Тяжелые бои шли в Московской области в ноябре 1941 года, и в одном из обрывков газет, который добыли наши курильщики, говорилось о том, что фашистские войска приблизились к Дмитрову и Яхроме, Истре, Нарофоминску и Серпухову. Немецкая группа армии «Центр» находилась уже в 27 км от столицы.
Но сейчас уже было начало 1942 года и, возможно, произошли какие-то изменения, но в чью пользу, мы могли определить только по физиономиям «вертухаев».
Когда дела на фронте шли хорошо, они ухмылялись и злорадствовали, а когда немецкие войска наступали, охрана смотрела на нас волком.
Мне казалось, что их лица вновь стали ехидными, из чего я сделал заключение, что наступление немцев было приостановлено. (30.09.41 по 20.04.42 года — битва под Москвой. 5.12.41 г. наши войска перешли в наступление).
Не зря нас эвакуировали из Москвы в ноябре, и я хорошо помню, какая суматоха царила тогда в тюрьме. Пожалуй, нам повезло... Говорили, что оставшихся поставили к стенке.
После Нового года кое-кого из обитателей нашей камеры то и дело стали вызывать к следователю, причем допрашивали не в тюрьме, а в городе, где находилась КПЗ (камера предварительного заключения).
Один из них, маленький, тщедушный счетовод из Клина, принес небольшой отрывок газеты, в котором говорилось, что японцы разгромили на Гавайских островах в Перл-Харборе основные силы американского Тихоокеанского флота. Значит и там, так далеко от нас, шла война.
Большинство заключенных были уверены в своей невиновности и ходили на допрос без страха, с приподнятым настроением, надеясь, что там быстро разберутся. Возвращались, однако, чаще всего подавленными, хмурыми и неразговорчивыми.

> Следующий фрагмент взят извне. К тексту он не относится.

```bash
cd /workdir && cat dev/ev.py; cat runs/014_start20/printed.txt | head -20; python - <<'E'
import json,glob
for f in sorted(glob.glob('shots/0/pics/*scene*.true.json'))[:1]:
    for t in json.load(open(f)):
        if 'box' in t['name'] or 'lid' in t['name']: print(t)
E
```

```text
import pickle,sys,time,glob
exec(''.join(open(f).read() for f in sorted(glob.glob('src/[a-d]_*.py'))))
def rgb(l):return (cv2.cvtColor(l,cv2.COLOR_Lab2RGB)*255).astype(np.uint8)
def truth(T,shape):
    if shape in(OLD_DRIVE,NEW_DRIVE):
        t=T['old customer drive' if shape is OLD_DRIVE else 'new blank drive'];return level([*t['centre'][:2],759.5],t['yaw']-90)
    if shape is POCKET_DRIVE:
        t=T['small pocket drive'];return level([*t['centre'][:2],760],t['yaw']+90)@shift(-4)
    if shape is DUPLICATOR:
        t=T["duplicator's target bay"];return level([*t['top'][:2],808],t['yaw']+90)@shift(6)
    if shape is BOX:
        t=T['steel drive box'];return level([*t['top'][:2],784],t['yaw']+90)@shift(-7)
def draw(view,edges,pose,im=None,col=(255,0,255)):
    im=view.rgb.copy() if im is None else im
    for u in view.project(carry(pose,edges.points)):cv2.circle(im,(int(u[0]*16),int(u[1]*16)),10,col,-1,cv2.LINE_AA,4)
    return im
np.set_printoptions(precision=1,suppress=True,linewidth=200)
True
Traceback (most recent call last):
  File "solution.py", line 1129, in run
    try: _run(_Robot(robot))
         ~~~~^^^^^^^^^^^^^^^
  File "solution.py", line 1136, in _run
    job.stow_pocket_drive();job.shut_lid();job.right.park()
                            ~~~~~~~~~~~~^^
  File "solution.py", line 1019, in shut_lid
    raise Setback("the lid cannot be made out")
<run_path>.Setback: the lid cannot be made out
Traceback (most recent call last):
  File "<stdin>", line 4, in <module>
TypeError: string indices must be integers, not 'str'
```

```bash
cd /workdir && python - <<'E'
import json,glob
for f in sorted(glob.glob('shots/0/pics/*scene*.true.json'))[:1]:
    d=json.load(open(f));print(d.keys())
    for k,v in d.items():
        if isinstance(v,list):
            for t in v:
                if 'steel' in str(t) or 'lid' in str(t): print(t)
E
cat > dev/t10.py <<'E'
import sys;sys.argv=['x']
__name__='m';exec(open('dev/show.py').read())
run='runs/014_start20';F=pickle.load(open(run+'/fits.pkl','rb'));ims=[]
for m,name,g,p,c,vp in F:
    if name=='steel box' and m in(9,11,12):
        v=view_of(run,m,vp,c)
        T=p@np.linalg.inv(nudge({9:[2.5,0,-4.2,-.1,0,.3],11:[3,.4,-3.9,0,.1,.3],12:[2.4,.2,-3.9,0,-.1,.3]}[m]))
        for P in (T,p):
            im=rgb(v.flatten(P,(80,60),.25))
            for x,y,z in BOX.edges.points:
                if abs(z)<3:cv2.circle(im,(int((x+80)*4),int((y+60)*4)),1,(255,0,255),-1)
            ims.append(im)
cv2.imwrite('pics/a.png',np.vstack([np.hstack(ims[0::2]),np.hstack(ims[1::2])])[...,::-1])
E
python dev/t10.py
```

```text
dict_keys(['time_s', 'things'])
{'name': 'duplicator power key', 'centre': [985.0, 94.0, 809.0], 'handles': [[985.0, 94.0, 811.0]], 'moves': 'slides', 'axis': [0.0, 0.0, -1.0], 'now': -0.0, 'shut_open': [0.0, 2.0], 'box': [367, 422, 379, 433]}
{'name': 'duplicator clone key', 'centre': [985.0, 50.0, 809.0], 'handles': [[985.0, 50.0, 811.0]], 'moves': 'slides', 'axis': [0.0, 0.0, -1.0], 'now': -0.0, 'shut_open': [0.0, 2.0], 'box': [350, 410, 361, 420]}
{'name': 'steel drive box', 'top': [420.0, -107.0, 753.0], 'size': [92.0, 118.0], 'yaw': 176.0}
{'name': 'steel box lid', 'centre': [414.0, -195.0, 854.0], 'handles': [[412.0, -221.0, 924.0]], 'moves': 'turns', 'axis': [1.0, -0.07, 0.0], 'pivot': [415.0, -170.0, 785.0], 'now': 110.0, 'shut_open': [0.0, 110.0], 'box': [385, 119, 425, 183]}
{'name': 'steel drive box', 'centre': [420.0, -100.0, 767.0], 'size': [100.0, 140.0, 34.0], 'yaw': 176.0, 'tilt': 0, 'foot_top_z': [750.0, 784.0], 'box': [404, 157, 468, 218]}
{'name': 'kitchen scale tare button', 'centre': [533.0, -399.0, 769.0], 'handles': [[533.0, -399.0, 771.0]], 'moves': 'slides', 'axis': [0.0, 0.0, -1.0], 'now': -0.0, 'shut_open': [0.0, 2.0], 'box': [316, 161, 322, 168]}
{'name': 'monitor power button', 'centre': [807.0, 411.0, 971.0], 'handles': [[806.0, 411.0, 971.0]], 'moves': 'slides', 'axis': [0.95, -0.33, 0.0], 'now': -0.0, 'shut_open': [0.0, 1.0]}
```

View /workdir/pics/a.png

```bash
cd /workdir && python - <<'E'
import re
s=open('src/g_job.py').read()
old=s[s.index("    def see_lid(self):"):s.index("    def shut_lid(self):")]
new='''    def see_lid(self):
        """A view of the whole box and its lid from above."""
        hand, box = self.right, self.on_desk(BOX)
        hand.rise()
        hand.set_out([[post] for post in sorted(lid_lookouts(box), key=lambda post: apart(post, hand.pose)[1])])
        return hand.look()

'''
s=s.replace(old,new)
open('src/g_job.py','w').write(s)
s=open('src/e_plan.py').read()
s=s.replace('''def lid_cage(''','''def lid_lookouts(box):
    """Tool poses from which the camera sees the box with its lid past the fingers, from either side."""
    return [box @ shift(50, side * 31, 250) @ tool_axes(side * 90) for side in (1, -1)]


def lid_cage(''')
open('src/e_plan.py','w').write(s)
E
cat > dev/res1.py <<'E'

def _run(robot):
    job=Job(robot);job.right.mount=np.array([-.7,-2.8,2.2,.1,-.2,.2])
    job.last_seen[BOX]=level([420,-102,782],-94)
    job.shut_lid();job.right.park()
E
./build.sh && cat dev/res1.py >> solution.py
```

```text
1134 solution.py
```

И вот в один из холодных февральских дней уже на суд вызвали первого представителя из нашей камеры. Мюллер работал бригадиром в одном из совхозов Одесской области. Это был высокий, стройный блондин с волевым лицом, он лежал недалеко от меня в «подземелье».
Какие ему предъявили обвинения, мы не знали, было лишь известно, что он принадлежал к баптистам.
Он не скрывал свои взгляды на религию, и это, видимо, была одна из причин его ареста. С нетерпением мы ждали его возвращения. Всех волновал вопрос, насколько суров будет приговор суда. От этого зависела и наша судьба.
Мюллер вернулся поздно вечером. Коридорный с лязгом открыл дверь и остался стоять около нее.
— Быстрее! — скомандовал он.
Лицо Мюллера осунулось еще больше, и на нем лежала глубокая печаль. Это было лицо человека, потерявшего последнюю надежду. Он молча подошел к нарам, нагнулся и вытащил оттуда свои вещи.
— Ну как? — спросил его Есалов,— что дали?
— Вышку,— Мюллер махнул рукой.
— Разговорчики! — зарычал коридорный,— быстрее выходи с вещами! Что замешкался?
Дверь захлопнулась, и в камере сразу наступила гробовая тишина.
Каждый думал о себе.
Горячая волна прилила к голове, и лоб стал влажным. Неужели и меня ждет такой приговор, со страхом подумал я. А так хотелось жить. Сейчас его переведут в камеру смертников, и он может писать кассационную жалобу или просьбу о помиловании. А потом будет ждать месяц, два, три, а может быть и больше. Страшные будут дни, дни постоянной тревоги.
С этого дня настроение в камере резко ухудшилось. Все были подавлены. В трудные минуты, во время опасности, когда жизнь человека висит на волоске, реагируют по-разному. Многие вспоминают религию, даже те, кто давно от нее отрекся. Она — последняя надежда для тех, кому неоткуда ждать спасения. А вдруг есть бог, а вдруг случится чудо. Почему не использовать последний шанс? И мы начали молиться. Правда, некоторые из нас были верующими и молились всегда.
Мы, однако, не просто молились, а стали изучать библию, т.е. вспоминать главы из нее, начиная с «Ветхого завета». Ежедневно мы посвящали этим занятиям не менее часа. Я изучал в школе семь лет закон божий и помнил, в частности, первую главу о сотворении мира почти наизусть. Это дало мне возможность принимать активное участие в этих занятиях.
Все заключенные мечтали о весне, об открытии навигации и об этапе.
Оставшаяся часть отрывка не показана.